Guillemots singles chronology
| "We're Here" (2006) | "Made-Up Lovesong #43" (2006) | "Trains to Brazil" (2006) |

= Made-Up Lovesong 43 =

"Made-Up Lovesong #43" is a song by Guillemots, from their album, Through the Windowpane. It was released as a single; their first to be chart-eligible, reaching number 23 in the UK Singles Chart.
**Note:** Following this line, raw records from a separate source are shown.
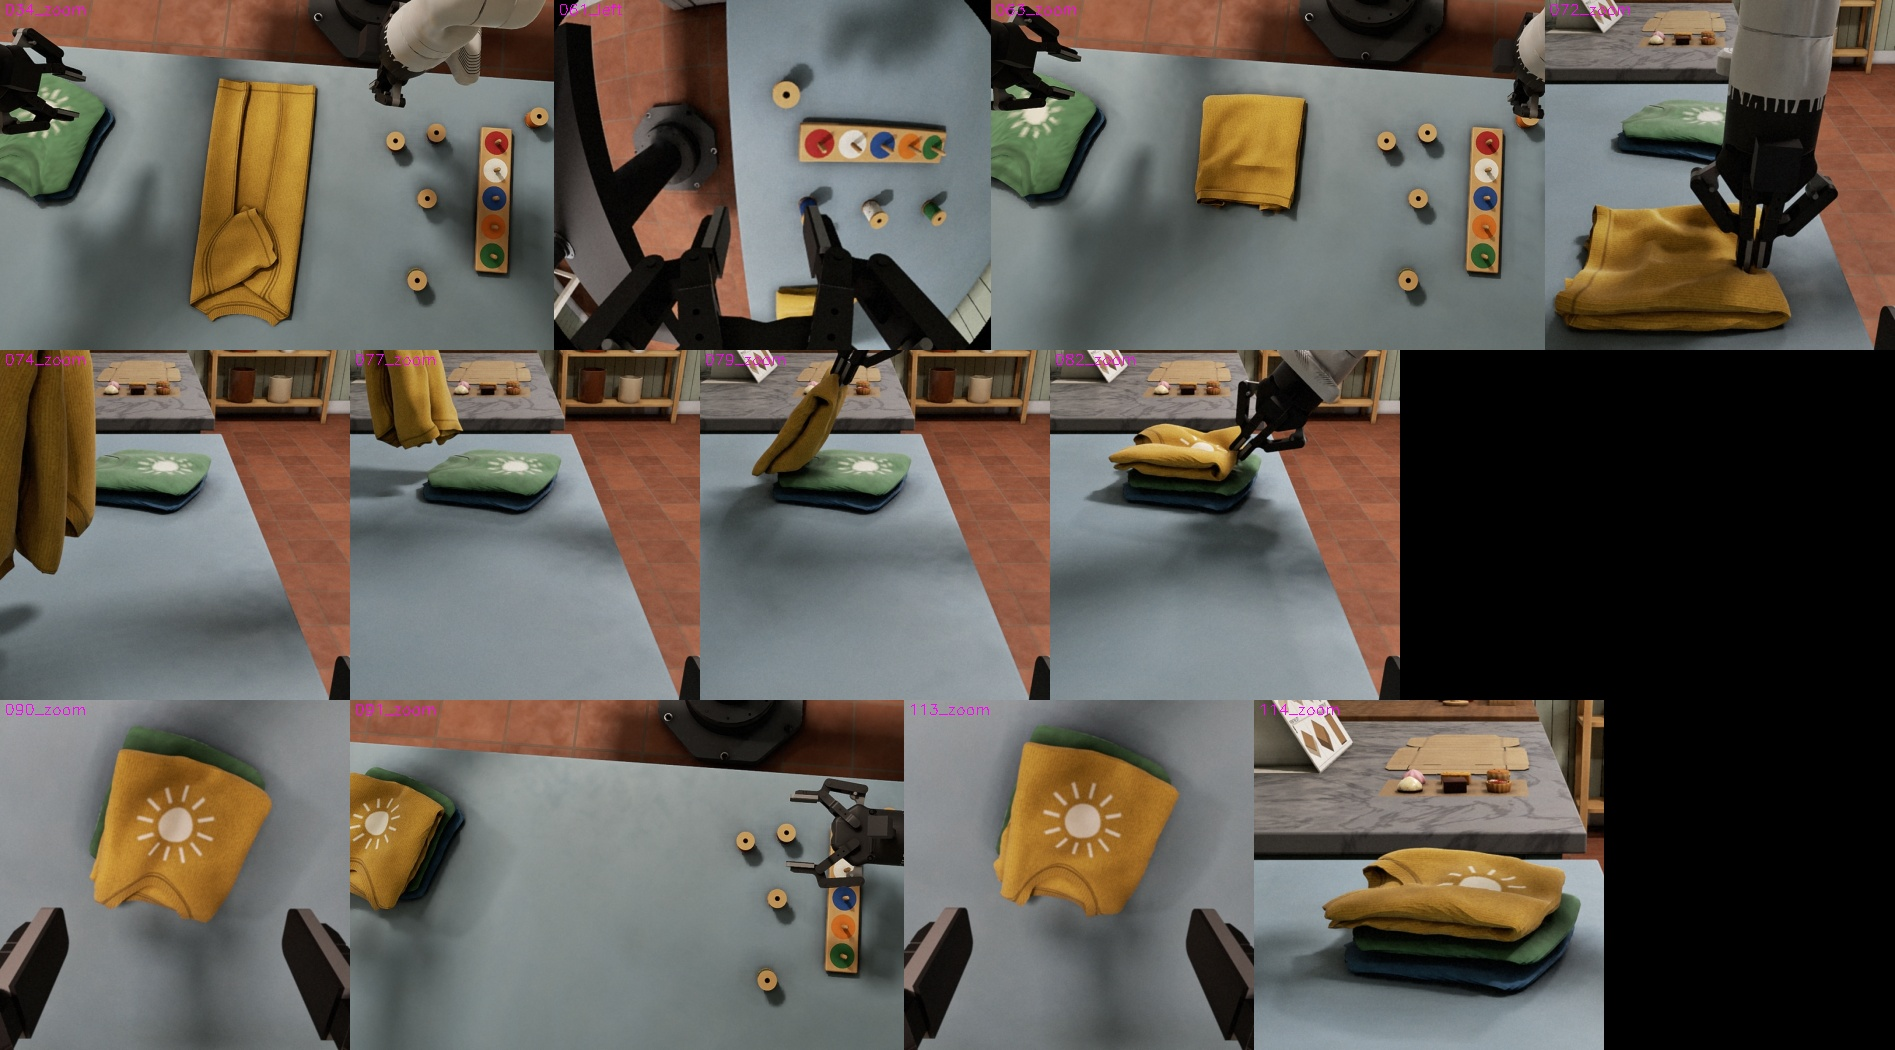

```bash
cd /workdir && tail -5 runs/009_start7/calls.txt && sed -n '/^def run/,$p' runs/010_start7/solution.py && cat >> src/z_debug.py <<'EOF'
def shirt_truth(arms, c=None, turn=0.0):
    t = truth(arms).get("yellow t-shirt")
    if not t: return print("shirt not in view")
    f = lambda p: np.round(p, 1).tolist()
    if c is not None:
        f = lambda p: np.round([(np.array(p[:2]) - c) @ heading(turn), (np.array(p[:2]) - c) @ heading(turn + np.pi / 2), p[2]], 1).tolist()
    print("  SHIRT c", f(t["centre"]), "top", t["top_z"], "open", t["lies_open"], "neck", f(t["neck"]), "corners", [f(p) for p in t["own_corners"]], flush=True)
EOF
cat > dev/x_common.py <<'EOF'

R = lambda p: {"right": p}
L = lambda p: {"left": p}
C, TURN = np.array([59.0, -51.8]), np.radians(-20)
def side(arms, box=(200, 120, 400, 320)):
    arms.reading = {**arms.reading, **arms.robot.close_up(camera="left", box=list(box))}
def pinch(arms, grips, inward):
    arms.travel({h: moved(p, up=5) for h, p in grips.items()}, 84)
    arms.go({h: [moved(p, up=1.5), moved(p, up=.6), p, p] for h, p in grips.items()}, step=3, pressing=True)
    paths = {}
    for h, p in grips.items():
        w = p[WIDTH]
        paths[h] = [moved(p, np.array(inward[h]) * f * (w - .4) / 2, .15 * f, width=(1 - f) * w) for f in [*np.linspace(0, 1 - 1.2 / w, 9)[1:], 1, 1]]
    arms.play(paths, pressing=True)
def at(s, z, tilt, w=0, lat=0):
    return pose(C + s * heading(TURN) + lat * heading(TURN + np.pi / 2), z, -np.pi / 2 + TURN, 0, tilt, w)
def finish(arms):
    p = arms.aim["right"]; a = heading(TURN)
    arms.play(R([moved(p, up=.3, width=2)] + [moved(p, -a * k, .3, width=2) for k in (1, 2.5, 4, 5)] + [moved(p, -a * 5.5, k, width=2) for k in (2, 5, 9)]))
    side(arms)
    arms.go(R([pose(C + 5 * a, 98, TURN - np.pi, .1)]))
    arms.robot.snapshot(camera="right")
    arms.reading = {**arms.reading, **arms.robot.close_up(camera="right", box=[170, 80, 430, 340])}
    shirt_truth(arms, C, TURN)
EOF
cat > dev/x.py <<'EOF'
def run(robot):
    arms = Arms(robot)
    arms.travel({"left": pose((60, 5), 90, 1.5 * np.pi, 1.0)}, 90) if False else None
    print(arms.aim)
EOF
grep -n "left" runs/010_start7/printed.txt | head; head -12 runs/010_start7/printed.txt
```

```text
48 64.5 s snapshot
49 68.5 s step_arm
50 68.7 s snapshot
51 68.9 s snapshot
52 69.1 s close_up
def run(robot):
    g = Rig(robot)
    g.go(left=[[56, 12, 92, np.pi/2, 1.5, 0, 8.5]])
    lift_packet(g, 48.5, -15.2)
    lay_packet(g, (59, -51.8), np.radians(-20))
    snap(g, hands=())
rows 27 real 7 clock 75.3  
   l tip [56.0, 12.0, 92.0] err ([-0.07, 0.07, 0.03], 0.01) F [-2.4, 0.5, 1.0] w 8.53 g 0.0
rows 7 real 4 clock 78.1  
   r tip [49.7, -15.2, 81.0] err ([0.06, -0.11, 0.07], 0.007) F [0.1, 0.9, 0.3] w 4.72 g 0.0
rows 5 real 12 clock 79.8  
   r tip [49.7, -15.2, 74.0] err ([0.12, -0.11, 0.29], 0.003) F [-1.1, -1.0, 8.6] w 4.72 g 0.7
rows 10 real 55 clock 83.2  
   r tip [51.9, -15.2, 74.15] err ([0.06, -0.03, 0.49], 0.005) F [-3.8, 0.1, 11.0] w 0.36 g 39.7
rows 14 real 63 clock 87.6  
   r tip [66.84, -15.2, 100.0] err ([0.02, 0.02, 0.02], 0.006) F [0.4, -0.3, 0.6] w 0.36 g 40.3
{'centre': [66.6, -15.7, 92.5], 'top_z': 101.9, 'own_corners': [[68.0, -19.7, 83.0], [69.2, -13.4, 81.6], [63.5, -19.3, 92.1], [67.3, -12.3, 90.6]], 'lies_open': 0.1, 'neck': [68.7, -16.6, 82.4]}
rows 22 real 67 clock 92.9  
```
An older version of the song appears on I Saw Such Things in My Sleep EP and From the Cliffs.

==Track listing==
- CD single
1. "Made-Up Lovesong #43"
2. "Woody Brown River" (demo)
3. "The Dormouse & The Meerkat"
4. "Made-Up Lovesong #43" (Video)

- 7-inch Picture Disc
5. "Made-Up Lovesong #43"
6. "Parafuso"
7. "Atina"

- 7-inch single
8. "Made-Up Lovesong #43"
9. "Dunes "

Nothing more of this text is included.